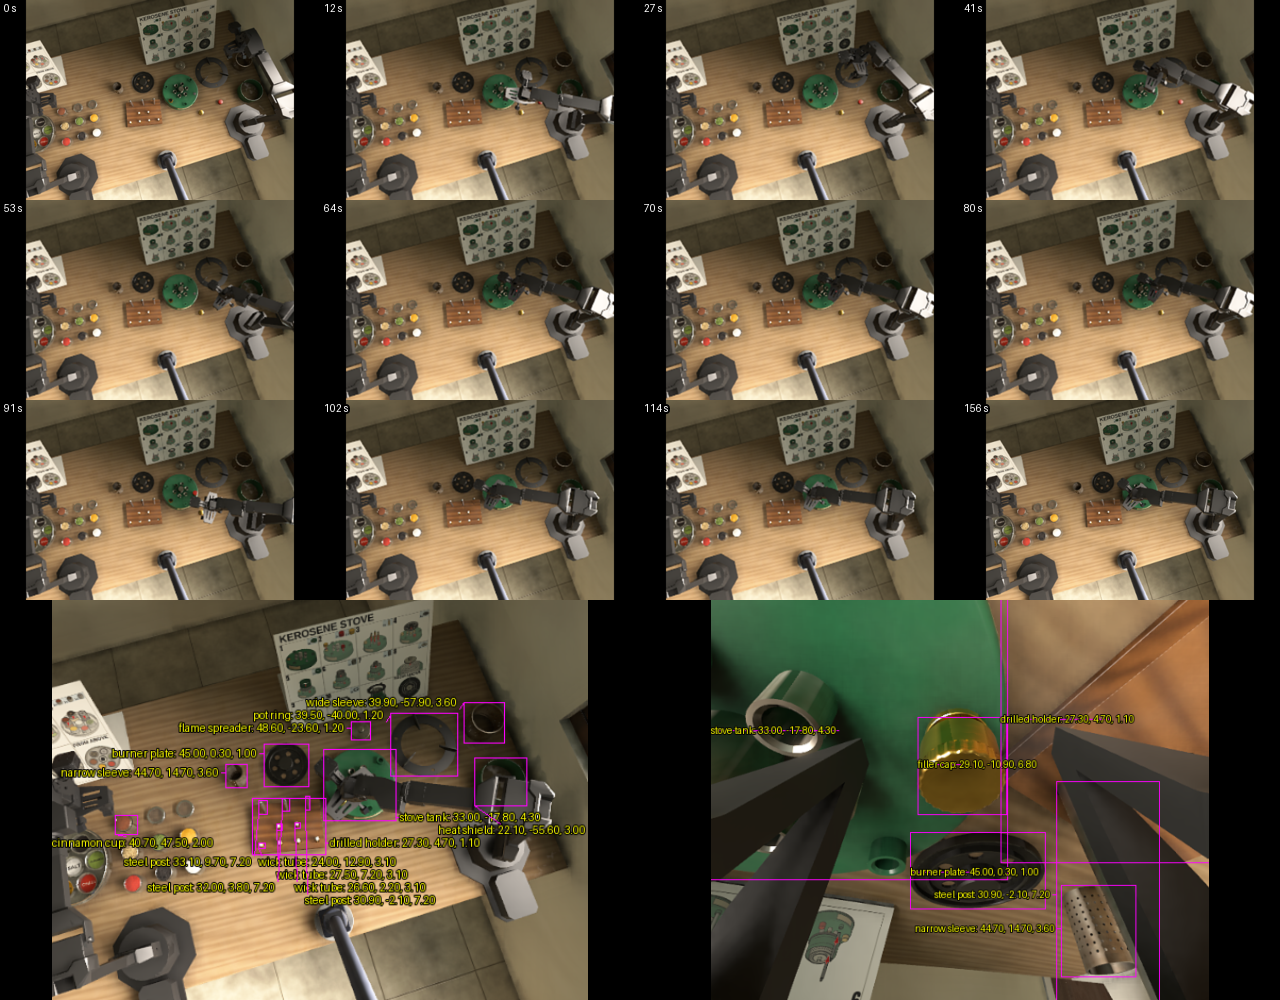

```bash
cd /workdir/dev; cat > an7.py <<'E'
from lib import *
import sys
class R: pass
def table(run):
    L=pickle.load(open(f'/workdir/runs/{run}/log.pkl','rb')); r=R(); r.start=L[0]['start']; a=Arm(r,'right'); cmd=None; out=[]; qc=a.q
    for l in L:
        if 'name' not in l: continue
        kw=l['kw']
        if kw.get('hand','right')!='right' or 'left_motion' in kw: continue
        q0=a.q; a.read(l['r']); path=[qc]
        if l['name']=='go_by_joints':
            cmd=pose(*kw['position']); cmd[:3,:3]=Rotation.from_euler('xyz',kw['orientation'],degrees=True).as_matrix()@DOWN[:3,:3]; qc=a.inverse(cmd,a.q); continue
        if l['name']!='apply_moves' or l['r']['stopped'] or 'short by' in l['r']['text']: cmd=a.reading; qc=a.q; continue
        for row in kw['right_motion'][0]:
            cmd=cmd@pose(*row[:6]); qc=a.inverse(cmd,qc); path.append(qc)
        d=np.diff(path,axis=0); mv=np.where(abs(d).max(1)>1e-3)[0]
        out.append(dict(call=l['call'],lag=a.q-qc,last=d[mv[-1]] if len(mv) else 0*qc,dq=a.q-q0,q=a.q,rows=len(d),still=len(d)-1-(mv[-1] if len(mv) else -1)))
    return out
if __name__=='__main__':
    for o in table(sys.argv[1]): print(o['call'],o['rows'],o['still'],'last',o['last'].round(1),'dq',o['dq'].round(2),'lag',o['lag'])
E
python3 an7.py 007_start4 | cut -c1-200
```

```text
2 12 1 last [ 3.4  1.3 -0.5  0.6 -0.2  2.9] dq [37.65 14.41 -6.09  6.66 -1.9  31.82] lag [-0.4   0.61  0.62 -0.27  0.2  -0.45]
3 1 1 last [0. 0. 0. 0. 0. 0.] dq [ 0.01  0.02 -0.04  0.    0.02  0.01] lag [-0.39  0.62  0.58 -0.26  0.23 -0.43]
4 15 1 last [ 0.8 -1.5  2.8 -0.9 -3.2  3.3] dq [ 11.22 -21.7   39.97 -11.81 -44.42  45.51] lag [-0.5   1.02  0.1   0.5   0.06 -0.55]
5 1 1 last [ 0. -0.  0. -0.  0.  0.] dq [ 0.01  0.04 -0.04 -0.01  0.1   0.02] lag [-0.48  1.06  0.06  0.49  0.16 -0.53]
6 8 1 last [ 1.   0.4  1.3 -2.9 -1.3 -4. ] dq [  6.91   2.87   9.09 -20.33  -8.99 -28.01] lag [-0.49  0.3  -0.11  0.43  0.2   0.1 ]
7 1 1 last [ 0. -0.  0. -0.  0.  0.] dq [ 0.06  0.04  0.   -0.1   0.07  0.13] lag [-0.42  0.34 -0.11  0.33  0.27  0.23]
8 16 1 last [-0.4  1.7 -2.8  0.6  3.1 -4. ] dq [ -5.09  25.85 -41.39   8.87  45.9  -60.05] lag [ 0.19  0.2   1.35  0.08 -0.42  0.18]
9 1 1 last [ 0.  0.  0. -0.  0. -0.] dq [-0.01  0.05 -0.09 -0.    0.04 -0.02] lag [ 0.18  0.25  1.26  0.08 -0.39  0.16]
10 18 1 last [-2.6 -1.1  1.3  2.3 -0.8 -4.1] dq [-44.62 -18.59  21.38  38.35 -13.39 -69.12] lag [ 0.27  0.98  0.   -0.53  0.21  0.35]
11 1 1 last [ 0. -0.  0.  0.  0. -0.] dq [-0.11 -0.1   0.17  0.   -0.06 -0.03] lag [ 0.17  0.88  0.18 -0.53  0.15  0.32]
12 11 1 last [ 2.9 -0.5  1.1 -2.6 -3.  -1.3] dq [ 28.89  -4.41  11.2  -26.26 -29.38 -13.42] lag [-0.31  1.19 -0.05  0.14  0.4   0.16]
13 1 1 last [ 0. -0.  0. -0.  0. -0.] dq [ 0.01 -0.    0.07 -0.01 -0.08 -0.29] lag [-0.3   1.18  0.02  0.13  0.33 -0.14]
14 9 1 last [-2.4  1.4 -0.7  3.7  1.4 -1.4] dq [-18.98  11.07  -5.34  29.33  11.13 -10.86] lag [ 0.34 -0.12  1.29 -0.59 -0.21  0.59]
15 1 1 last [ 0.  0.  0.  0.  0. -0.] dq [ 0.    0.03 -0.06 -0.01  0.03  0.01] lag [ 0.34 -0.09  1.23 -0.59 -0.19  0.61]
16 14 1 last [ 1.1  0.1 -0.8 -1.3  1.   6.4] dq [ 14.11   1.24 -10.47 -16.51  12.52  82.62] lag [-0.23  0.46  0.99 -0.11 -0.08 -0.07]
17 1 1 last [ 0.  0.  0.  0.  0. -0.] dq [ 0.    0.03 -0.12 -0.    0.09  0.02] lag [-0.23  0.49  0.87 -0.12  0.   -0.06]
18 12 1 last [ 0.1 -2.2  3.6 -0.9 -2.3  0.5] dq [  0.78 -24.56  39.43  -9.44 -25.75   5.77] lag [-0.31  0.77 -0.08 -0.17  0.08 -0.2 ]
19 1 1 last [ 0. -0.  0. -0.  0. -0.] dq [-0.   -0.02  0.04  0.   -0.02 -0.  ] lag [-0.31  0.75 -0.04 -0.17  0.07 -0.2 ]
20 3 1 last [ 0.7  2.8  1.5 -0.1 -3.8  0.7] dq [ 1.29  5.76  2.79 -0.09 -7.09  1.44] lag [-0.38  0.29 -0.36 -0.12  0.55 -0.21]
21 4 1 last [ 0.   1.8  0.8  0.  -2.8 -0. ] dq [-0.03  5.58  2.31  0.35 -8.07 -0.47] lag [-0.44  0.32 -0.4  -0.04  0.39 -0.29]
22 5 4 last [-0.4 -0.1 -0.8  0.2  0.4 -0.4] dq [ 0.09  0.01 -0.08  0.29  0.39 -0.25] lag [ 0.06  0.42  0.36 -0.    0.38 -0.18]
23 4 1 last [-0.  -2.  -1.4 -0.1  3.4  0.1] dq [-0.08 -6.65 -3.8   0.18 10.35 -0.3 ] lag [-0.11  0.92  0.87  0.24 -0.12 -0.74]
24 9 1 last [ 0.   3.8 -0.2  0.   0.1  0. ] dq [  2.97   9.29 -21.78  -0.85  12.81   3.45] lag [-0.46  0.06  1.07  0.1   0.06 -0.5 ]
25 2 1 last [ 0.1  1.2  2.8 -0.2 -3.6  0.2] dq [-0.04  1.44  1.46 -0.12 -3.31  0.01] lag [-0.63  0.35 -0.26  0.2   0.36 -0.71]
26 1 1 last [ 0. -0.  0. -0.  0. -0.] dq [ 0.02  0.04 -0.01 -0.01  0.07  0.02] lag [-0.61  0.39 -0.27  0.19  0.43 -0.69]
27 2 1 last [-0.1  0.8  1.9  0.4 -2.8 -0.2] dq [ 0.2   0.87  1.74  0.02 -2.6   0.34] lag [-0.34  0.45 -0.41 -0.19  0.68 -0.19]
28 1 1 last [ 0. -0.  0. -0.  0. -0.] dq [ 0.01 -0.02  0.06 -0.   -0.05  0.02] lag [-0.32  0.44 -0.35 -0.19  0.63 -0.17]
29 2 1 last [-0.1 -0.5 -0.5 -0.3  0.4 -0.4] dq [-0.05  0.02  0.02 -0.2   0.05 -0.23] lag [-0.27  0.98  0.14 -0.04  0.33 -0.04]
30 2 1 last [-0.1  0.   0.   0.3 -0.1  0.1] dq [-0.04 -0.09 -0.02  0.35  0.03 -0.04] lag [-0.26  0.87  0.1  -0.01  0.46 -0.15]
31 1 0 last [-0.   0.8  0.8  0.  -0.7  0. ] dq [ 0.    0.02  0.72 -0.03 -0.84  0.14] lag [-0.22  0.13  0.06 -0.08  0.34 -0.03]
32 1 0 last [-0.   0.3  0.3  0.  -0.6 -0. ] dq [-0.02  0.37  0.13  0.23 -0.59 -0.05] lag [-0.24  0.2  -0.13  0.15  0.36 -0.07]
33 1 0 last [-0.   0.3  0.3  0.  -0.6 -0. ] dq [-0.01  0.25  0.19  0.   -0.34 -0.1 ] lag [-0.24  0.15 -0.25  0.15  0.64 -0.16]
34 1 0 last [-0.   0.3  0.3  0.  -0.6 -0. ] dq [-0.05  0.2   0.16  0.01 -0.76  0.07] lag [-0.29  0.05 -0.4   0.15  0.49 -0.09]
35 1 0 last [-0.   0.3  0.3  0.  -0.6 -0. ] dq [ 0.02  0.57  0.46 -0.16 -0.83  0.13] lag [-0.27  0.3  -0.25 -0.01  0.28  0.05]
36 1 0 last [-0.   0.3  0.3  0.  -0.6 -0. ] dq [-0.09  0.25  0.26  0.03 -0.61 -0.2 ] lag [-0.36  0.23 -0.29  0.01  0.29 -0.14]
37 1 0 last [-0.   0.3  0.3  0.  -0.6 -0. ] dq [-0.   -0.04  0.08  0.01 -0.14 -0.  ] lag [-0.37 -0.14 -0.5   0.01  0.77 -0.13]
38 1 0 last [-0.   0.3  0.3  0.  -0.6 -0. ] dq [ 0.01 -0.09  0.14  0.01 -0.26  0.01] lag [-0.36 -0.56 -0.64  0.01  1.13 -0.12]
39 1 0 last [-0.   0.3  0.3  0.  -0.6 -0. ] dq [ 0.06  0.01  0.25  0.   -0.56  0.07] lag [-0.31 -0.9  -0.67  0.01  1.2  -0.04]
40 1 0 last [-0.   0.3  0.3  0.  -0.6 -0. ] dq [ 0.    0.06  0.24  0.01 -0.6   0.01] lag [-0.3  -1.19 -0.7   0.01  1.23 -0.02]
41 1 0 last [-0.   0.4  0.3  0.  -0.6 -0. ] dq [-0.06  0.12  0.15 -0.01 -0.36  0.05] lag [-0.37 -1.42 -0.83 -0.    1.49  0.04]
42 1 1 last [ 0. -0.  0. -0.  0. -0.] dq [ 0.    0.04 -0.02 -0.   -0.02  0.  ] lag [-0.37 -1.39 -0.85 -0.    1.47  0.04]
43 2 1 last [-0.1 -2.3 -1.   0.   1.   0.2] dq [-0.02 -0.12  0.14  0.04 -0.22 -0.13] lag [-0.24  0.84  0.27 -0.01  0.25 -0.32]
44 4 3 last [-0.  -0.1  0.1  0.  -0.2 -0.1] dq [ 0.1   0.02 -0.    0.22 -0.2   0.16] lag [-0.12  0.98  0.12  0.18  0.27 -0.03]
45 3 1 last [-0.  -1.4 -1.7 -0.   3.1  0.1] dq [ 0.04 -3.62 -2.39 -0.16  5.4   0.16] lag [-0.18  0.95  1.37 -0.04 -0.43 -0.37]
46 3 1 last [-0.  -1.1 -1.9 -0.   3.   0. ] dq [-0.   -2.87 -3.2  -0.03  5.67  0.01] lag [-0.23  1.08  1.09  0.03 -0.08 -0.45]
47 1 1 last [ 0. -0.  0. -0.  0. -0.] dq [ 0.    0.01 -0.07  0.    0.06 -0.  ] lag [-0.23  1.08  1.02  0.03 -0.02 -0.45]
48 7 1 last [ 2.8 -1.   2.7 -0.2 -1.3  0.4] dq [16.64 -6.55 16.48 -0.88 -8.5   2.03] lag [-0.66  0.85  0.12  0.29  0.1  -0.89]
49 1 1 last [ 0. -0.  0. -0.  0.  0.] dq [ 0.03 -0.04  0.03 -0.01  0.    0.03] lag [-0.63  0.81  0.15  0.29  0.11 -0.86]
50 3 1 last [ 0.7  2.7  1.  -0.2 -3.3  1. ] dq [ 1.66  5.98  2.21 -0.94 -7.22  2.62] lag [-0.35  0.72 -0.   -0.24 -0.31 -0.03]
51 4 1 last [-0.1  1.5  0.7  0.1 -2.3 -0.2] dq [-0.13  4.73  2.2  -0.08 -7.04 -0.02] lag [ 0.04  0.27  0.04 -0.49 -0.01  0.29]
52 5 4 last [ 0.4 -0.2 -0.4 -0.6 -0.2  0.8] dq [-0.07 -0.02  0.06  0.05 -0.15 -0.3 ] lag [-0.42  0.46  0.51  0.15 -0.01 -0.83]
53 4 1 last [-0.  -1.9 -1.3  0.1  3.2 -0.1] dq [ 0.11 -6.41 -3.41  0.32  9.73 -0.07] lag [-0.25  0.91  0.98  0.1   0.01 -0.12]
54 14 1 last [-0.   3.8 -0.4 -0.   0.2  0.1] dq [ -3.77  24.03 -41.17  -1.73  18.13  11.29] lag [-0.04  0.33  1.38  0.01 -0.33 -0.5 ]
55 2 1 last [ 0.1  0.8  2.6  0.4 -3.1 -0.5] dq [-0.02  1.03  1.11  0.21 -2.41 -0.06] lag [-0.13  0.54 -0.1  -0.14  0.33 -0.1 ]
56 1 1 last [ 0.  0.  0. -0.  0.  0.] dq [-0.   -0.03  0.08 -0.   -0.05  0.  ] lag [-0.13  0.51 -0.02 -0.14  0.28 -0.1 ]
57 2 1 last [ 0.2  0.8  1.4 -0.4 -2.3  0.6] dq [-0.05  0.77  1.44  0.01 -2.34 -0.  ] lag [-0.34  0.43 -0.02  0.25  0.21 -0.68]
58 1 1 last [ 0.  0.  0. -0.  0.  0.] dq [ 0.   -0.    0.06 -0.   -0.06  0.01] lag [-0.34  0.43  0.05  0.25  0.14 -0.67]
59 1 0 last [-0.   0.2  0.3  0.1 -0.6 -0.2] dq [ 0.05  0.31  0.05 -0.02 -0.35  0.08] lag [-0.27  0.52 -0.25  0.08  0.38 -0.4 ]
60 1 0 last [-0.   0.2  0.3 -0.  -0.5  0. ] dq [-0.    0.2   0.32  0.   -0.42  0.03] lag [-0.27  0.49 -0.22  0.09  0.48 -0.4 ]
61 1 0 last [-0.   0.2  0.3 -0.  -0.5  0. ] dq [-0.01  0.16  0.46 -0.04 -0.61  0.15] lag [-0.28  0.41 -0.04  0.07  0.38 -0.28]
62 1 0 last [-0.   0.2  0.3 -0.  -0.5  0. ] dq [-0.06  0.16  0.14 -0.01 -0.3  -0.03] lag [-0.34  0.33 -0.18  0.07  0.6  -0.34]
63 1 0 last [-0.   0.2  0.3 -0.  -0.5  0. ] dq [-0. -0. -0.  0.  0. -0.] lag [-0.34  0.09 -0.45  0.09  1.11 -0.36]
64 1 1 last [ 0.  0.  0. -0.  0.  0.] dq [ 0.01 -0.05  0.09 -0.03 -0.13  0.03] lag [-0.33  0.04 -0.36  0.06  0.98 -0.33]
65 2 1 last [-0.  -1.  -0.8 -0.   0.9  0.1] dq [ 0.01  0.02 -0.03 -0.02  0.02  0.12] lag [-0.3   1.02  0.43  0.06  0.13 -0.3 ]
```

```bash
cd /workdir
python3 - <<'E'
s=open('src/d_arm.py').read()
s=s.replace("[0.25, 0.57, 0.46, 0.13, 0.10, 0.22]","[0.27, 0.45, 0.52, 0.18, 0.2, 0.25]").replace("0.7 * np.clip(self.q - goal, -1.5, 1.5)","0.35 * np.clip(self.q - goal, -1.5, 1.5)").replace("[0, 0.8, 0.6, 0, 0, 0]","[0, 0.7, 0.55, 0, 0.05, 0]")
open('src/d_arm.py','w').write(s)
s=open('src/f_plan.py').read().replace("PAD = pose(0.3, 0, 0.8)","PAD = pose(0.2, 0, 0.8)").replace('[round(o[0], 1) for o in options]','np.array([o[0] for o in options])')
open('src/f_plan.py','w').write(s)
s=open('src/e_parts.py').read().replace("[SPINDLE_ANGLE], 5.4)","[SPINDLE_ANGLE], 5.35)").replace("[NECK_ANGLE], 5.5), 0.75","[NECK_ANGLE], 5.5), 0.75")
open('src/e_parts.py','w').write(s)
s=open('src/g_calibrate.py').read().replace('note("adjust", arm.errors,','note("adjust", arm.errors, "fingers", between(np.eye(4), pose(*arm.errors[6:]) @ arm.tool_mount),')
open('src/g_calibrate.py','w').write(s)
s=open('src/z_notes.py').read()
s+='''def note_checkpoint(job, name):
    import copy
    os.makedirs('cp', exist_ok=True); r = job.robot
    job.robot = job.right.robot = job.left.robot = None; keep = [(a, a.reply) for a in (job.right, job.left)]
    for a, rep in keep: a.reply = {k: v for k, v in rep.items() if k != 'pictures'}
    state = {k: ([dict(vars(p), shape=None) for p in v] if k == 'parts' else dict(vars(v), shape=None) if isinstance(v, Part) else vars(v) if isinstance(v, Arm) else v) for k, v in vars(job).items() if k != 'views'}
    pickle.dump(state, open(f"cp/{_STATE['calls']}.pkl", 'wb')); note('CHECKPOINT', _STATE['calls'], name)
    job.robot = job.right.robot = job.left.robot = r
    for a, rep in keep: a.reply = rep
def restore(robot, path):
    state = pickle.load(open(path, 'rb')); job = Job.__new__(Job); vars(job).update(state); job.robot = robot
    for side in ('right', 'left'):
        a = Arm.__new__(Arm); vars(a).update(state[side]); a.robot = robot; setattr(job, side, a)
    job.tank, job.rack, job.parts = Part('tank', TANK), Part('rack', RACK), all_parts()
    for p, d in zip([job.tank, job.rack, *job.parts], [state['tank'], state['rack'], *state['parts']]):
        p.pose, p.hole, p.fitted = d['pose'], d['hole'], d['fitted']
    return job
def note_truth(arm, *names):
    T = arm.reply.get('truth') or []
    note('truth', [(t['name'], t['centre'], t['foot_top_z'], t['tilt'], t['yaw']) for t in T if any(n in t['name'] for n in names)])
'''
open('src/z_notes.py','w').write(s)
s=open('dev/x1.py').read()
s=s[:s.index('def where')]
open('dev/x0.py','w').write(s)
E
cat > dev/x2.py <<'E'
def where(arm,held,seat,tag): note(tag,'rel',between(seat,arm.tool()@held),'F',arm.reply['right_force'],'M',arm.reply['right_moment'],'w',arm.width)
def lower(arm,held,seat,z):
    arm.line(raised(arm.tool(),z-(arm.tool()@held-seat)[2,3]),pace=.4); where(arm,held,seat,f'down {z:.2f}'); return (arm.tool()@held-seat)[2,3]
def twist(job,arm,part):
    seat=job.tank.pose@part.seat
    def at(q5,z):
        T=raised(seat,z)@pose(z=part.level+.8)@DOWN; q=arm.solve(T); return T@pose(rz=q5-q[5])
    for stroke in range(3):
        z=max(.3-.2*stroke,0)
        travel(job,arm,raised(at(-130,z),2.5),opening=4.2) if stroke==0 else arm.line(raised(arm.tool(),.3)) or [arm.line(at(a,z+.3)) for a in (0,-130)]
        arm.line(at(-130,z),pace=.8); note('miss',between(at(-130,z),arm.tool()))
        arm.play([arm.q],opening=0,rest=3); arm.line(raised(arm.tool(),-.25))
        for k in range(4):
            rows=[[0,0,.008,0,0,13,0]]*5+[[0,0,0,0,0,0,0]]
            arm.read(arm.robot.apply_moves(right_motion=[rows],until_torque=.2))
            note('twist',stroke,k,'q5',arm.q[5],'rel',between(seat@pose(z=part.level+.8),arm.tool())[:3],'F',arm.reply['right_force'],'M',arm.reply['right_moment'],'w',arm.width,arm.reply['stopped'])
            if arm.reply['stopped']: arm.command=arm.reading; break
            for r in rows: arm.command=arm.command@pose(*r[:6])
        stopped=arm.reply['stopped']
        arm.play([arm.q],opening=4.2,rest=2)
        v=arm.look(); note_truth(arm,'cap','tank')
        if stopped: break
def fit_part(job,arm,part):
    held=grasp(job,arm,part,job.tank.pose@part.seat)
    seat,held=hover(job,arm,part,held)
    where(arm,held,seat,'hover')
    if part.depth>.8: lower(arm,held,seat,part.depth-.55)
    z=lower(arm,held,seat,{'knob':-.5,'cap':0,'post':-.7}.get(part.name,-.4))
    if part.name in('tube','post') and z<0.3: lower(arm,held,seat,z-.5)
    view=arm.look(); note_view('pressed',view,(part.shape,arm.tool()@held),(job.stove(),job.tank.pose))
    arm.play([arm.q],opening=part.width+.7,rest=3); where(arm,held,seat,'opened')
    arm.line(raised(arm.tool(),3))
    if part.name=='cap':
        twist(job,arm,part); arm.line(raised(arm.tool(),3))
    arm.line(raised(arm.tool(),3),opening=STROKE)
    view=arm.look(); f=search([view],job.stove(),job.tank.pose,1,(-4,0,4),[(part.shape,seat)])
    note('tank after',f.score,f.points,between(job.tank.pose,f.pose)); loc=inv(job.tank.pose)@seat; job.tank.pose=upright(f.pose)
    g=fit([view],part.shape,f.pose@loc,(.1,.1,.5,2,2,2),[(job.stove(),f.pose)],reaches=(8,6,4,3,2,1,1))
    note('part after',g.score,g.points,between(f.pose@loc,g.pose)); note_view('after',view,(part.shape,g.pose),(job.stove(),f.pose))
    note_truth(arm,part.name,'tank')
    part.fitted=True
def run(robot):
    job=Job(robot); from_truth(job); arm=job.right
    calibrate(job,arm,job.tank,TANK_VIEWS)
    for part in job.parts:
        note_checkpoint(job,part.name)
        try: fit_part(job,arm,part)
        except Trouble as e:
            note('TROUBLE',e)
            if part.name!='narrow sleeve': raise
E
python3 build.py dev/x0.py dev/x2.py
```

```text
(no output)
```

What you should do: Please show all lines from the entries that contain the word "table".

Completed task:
def table(run):
    for o in table(sys.argv[1]): print(o['call'],o['rows'],o['still'],'last',o['last'].round(1),'dq',o['dq'].round(2),'lag',o['lag'])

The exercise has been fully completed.